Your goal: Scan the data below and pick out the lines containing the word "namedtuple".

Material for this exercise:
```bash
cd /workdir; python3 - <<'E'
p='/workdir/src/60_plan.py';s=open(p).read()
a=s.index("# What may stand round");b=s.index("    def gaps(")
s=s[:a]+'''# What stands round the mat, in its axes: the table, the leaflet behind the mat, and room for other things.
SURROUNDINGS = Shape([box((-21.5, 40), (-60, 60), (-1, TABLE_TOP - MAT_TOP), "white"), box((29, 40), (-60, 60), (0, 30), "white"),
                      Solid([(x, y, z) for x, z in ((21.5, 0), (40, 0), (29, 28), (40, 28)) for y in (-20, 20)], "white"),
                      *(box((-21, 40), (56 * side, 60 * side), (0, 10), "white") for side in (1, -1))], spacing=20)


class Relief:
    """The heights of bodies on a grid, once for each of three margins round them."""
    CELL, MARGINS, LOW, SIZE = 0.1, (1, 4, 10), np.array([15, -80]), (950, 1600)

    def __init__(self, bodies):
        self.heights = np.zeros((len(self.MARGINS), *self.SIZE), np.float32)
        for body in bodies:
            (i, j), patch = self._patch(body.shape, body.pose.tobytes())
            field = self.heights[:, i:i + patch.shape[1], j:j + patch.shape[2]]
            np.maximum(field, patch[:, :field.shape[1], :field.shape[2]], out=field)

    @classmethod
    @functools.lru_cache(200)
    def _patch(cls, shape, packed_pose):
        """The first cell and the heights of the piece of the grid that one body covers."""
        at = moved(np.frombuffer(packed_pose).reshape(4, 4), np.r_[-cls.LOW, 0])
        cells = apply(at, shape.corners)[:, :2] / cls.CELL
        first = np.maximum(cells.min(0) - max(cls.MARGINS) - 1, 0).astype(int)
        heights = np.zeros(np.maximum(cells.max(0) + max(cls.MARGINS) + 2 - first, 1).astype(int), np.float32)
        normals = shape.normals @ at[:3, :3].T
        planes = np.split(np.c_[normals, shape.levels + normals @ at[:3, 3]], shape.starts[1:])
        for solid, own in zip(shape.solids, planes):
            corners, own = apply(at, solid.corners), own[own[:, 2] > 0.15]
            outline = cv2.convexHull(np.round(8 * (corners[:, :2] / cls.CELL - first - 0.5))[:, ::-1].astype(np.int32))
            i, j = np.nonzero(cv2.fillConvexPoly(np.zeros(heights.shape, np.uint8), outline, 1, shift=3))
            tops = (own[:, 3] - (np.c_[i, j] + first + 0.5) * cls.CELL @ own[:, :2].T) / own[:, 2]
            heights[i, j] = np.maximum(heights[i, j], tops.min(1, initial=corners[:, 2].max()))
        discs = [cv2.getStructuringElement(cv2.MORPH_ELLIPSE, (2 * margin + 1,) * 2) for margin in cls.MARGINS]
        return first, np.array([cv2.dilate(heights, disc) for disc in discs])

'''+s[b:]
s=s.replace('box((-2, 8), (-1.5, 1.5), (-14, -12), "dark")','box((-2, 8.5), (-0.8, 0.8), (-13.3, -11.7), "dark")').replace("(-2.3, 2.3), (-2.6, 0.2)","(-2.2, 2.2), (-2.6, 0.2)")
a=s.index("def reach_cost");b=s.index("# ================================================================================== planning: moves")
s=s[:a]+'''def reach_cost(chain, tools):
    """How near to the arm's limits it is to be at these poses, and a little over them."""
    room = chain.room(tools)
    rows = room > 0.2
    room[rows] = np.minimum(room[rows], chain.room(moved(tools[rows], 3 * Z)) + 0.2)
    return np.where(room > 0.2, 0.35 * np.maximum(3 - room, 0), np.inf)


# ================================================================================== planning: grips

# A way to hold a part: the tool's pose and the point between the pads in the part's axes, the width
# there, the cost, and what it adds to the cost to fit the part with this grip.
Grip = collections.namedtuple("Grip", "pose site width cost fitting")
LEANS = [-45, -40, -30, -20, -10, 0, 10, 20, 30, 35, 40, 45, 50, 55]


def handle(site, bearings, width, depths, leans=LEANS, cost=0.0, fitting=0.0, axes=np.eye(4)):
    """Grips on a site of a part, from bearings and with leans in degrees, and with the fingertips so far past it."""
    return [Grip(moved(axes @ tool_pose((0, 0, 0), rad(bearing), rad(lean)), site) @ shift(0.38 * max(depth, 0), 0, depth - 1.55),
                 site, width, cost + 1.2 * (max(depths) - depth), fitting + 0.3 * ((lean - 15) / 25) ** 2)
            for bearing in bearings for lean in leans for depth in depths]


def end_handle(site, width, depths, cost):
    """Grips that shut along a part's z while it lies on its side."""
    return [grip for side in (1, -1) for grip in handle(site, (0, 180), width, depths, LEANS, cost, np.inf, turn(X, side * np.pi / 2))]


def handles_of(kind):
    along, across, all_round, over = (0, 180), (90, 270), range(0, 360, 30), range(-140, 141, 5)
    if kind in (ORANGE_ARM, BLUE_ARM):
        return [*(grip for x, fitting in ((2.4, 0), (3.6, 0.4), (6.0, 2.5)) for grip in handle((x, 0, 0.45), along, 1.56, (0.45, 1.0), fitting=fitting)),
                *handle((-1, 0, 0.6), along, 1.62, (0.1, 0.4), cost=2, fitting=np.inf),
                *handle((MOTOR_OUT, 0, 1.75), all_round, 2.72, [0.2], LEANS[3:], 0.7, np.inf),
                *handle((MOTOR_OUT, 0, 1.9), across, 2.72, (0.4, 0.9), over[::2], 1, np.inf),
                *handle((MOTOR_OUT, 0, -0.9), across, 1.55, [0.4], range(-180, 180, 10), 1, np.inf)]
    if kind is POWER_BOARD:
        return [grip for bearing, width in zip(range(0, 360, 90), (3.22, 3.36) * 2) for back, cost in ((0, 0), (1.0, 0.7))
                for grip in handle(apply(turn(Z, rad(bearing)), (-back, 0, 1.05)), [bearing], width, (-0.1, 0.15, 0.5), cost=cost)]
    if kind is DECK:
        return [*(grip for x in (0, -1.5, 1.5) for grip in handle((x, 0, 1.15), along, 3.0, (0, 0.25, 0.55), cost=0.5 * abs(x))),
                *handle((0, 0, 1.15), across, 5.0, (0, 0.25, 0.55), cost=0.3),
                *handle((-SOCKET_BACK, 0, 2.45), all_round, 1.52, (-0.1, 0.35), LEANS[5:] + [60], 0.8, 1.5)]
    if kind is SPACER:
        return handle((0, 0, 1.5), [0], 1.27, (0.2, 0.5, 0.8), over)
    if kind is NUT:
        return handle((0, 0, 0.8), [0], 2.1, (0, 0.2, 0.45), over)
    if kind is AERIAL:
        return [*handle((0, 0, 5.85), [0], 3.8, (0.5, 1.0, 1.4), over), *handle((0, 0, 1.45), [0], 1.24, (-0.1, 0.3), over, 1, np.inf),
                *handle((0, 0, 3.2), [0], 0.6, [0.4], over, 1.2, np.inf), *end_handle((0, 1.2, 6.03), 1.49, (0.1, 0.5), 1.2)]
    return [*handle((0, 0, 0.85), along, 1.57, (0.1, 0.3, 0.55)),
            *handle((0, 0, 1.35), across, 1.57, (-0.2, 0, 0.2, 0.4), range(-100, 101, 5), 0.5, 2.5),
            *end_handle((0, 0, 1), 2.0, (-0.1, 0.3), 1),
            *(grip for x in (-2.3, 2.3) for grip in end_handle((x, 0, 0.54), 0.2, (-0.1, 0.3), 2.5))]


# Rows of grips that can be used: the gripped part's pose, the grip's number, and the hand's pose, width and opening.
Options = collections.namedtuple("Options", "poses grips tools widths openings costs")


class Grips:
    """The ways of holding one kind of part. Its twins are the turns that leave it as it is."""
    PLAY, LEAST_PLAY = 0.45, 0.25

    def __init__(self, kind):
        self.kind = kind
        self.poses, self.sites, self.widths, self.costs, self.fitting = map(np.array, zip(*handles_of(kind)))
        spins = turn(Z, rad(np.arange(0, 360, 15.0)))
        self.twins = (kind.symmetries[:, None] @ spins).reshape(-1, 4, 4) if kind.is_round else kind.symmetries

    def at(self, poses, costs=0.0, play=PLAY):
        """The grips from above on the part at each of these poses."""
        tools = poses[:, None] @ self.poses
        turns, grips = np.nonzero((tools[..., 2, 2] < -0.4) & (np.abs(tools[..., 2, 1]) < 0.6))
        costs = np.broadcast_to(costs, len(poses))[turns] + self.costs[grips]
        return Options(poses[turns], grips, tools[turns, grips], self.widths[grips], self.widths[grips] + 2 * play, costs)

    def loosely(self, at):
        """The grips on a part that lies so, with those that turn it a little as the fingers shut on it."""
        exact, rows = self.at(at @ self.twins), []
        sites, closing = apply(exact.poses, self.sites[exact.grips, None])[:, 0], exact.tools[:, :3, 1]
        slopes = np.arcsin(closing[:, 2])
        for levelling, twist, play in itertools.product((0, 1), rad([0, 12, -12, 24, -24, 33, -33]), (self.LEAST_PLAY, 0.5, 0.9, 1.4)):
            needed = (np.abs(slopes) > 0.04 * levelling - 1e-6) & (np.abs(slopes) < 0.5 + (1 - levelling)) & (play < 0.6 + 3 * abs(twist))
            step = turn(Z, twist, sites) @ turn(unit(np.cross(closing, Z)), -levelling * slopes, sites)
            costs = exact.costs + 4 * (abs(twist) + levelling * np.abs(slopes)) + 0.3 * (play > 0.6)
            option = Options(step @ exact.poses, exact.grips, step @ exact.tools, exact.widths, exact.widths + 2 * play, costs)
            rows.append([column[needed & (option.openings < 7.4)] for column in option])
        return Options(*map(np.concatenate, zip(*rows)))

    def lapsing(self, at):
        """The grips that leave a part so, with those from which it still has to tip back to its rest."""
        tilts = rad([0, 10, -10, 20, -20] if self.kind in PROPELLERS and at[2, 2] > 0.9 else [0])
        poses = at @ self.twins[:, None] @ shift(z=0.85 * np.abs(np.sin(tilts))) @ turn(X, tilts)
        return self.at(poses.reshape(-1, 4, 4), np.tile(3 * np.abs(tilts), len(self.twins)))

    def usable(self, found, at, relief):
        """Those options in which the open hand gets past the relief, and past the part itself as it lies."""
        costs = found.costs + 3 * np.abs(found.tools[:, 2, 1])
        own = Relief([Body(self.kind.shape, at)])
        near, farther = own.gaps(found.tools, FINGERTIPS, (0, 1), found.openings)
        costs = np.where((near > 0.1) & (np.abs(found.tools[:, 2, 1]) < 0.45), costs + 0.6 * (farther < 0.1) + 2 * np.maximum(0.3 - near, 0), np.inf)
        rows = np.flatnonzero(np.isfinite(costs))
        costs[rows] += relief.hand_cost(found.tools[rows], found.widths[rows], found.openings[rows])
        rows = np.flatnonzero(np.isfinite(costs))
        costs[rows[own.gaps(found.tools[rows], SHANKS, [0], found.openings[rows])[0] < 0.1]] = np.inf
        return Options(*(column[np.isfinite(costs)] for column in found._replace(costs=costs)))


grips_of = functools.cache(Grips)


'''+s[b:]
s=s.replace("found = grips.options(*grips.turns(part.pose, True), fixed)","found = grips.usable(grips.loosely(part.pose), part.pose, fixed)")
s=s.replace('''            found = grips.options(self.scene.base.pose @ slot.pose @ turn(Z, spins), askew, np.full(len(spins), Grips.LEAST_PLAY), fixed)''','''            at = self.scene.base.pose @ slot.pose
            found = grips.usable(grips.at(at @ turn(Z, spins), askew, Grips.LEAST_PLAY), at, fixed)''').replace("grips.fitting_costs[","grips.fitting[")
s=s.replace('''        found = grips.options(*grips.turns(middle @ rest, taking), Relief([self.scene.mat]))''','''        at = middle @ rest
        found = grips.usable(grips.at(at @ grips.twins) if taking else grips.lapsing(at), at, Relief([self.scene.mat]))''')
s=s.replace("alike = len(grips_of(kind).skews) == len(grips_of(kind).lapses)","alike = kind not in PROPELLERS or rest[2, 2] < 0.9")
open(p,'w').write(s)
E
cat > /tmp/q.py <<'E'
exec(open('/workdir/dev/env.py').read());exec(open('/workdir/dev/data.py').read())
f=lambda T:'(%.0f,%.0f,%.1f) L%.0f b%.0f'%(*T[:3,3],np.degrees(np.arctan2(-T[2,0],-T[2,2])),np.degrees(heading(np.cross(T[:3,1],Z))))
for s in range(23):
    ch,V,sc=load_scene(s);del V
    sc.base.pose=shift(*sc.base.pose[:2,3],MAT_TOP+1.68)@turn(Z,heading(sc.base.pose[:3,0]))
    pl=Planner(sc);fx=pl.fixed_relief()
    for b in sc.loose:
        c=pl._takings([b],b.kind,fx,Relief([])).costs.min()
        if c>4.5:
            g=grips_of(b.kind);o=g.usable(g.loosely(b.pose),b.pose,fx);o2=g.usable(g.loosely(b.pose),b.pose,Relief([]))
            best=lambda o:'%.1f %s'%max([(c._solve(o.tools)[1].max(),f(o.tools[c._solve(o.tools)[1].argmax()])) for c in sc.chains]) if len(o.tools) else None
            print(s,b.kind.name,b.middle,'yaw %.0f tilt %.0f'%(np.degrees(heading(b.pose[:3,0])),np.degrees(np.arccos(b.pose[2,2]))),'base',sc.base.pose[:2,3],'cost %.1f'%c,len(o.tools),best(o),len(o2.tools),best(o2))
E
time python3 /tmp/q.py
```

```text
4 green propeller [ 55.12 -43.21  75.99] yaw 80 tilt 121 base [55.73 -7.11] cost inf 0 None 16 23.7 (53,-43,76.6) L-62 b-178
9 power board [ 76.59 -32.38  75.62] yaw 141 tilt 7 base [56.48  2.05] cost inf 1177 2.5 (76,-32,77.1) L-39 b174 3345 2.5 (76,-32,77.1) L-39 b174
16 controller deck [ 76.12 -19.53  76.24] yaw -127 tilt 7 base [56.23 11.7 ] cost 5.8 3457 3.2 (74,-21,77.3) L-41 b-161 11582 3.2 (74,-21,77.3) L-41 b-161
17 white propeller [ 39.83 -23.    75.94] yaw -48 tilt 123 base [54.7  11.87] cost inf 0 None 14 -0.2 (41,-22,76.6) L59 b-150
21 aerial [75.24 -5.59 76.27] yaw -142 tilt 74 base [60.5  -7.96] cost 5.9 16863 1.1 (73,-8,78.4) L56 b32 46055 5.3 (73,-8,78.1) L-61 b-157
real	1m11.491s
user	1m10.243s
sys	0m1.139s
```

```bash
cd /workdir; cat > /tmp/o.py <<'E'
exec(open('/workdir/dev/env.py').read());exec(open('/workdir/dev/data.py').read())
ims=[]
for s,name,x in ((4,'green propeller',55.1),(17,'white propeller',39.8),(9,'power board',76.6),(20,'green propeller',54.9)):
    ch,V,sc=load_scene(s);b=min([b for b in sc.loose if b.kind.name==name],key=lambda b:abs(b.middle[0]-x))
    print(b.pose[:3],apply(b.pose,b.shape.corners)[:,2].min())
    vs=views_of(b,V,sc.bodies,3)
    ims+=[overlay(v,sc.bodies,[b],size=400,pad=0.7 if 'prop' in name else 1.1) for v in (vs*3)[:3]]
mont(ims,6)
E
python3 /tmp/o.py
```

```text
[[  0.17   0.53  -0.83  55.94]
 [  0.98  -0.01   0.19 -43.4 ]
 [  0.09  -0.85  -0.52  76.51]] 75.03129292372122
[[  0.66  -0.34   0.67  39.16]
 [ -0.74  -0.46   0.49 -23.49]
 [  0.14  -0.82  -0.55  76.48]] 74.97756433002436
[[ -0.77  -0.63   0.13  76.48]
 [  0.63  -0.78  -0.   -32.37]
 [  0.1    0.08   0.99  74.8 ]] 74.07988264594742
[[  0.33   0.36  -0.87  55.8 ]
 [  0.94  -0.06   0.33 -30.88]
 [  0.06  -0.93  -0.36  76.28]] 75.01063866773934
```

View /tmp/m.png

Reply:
Grip = collections.namedtuple("Grip", "pose site width cost fitting")
Options = collections.namedtuple("Options", "poses grips tools widths openings costs")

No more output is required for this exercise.